Ah we're back to blaming the West for Putin's genocidal charge across a sovereign nation?
Nobody is to blame except Russia.
If Synder is a spanner then you're the whole toolbox.
The blame the West shoulders comes from securing the ability via NATO to station forces right on Putin's doorstep. Plenty of people worth listening to (even if they aren't always right) pointed this problem out for two decades. It's a long-term threat to Russia's security, as technological progress continues to improve both the speed and accuracy of strategic weaponry. We may not have a reason to station forces there now, but it doesn't follow this will hold forever. It's also a maxim of military planning that adversaries must be assessed in terms of capabilities, and not intent, because the latter can change in a hurry.
(If there is anyone out there who still thinks that NATO had anything to do with Russia’s invasion of Ukraine, consider this: invading Ukraine made Russia far more vulnerable. If Russia actually feared NATO, invading Ukraine would be the last thing it would do. Russian leaders are perfectly aware that NATO will not invade Russia, which is why they can pull troops away from the borders of NATO members
Norway and
Finland and send them to kill Ukrainians.)
That's just not how this works. It's a very unsophisticated way of interpreting what happens to capabilities after a state elects to use force. Dr. Snyder falls into error because as a historian, his day job involves reviewing events we all agree happened in the past. This is what happens when experts step outside their area of expertise and start talking about things they don't fully understand.
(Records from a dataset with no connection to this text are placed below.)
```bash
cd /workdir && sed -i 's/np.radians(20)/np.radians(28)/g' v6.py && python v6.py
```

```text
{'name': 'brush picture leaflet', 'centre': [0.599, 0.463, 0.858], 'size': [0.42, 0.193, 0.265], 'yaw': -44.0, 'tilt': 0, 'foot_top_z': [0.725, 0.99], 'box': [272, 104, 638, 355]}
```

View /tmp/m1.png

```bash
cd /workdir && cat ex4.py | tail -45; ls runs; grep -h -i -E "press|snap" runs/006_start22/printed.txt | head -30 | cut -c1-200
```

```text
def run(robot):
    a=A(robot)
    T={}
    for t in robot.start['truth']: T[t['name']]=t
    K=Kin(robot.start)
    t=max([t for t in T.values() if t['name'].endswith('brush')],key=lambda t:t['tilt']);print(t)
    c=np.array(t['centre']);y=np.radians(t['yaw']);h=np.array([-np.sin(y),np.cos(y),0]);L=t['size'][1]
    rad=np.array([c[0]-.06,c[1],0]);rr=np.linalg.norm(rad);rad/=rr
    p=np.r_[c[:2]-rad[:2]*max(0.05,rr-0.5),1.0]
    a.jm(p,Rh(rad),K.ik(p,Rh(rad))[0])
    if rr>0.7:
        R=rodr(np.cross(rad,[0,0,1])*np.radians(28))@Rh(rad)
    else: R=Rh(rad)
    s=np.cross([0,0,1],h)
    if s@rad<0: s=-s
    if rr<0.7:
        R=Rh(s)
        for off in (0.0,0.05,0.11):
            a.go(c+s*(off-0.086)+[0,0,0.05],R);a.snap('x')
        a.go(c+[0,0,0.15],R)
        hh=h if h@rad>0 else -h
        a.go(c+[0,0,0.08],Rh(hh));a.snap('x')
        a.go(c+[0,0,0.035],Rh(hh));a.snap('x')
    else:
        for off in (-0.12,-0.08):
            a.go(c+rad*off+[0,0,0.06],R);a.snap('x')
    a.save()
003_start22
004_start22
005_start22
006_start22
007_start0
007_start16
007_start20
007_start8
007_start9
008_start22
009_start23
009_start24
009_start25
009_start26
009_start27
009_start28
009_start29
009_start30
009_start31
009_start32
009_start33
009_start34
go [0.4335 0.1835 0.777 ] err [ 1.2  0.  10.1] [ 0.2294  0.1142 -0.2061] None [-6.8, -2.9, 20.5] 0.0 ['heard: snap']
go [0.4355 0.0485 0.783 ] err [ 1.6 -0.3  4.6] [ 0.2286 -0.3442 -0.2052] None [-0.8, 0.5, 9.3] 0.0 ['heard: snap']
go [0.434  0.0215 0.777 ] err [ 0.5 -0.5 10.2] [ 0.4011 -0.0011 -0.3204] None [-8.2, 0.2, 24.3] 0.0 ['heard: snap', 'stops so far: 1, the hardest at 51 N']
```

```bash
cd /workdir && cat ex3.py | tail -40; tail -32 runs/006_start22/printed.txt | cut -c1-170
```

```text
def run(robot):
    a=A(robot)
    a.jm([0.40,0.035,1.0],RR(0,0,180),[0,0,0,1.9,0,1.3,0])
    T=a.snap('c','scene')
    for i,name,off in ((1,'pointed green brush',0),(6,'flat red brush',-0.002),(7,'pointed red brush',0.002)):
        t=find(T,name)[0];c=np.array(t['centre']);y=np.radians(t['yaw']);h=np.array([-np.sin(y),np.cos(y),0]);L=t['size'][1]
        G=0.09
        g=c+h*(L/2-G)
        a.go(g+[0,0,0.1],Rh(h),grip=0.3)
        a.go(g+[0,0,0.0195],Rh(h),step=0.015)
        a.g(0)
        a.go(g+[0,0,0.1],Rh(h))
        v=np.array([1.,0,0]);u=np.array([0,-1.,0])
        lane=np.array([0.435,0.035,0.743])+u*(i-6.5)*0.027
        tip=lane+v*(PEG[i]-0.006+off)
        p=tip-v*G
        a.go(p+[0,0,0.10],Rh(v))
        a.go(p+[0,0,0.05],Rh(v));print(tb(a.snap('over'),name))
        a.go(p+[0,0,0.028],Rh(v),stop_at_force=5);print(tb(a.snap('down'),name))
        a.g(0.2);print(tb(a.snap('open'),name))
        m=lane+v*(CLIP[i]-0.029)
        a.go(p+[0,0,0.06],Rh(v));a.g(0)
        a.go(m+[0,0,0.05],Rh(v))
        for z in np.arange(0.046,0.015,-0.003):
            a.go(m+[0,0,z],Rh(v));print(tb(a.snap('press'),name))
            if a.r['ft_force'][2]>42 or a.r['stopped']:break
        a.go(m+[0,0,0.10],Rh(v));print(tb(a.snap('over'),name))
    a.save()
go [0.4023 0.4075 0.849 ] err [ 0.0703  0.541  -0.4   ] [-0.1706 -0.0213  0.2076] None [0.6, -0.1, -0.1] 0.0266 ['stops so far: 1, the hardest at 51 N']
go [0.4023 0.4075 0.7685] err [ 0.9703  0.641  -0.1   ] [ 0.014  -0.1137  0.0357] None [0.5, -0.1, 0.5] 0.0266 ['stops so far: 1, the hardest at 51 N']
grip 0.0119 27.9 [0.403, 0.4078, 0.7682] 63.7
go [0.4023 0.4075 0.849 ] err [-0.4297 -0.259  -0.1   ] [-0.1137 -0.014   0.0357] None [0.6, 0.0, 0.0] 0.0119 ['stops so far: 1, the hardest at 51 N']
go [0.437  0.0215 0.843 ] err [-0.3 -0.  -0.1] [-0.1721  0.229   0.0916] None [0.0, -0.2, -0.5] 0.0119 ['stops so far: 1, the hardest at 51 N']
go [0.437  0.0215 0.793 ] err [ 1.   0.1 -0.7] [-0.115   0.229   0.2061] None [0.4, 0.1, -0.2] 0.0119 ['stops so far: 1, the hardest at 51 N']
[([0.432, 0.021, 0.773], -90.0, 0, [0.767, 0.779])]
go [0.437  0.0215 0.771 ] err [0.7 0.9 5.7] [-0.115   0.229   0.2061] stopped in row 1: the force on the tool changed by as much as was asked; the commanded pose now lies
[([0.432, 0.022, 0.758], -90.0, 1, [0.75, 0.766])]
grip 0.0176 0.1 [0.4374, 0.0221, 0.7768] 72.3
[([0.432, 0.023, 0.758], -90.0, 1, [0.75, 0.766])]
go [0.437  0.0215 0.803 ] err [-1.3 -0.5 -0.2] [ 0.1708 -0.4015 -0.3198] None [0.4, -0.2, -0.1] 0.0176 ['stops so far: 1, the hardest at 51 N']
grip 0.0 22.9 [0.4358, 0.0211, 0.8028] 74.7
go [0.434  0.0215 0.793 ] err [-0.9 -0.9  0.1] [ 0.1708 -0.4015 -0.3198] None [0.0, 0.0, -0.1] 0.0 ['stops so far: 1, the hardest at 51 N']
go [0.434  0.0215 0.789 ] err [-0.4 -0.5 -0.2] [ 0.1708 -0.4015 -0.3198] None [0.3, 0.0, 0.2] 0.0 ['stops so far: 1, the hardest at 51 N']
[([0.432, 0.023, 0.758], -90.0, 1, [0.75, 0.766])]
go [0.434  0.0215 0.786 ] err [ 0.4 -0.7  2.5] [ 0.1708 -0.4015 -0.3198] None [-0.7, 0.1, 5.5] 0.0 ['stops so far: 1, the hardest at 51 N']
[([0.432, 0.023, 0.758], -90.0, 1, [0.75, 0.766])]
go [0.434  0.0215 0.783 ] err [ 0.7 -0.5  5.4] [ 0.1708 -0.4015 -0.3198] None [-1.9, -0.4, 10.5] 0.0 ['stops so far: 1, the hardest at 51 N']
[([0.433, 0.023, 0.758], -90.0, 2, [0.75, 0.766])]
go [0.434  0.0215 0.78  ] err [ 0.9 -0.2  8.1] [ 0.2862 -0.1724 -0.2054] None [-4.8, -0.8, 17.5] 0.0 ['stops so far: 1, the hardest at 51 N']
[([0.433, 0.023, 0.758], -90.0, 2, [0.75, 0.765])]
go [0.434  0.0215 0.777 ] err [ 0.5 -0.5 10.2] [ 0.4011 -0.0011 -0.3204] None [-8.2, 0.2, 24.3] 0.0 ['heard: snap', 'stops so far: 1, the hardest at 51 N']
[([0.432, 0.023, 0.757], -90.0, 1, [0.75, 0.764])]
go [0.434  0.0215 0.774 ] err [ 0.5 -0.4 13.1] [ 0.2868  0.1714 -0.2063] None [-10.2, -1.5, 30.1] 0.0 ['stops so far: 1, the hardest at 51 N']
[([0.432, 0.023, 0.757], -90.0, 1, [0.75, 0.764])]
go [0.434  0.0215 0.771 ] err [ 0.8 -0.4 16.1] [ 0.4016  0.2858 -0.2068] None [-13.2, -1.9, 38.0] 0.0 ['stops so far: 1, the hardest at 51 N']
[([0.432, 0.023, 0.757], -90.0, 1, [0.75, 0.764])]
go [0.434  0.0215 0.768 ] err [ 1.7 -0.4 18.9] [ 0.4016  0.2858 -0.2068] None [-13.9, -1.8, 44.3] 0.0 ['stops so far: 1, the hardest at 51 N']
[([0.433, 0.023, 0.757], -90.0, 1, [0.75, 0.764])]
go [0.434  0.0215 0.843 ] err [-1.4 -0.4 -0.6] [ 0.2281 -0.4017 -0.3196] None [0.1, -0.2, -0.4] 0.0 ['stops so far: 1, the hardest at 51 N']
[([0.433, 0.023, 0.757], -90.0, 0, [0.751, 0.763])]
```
If Dr. Mehmet Oz is a chest cutter at Columbia, you probably shouldn't take what he has to say about nutritional supplements all that seriously.
Russia knows that NATO almost certainly will not invade, but that risk is never zero. Dr. Snyder has fallen into Tversky and Kahneman's cognitive trap of assuming that risk is, in fact, zero because the risk is very low. It's best to think about this problem as Putin playing a long-term game to best set up Russia for an East-West conflict he must believe is coming one day. Invading Ukraine took on some risk now, with the intent of improving his position on the board later. There's a good chance he also was looking to pick up a large domestic political win, to better secure his grip on power.
Unfortunately for Putin, the ease with which Russia knocked over Crimea probably helped convince him that systemically flawed internal estimates of the balance of capabilities were accurate. He didn't understand problems within his military the West had known about for decades. As observers over here, we didn't understand just how bad those problems were. The result was that both Western observers (whose broad consensus was that Russia would win, but that it could be far more costly than expected) and Putin's inner circle (who believed Russia would win quickly and with ease) were wrong about what would in fact happen when conflict broke out. None of us correctly assessed the degree to which Russia's capabilities have been degraded by this war.
These information gaps are why we think about these issues in terms of balance of probabilities, not certainties. Putin started the war due to a misperception resulting from poor information, and as it turns out both the rationalists and the psychological scholars in the conflict space agree war never happens without one. If both sides knew who would win with certainty, they settle their differences at a conference table instead. This is one way of explaining the reason for the democratic peace proposition. Open societies are much more likely to accurately assess internal and external capabilities, as well as the political risks faced by both sides, and come to agreements that both sides can agree are consistent with the present situation.
Dr. Snyder may come back and make assertions about what leaders think in the moment about international conflict after he reads the risk management literature in economics and the conflict literature in political science. I remain interested in what he has to say about the historical process by which democracies became tyrannies in the last century. He holds his present appointment at Yale because he has done good work in that area.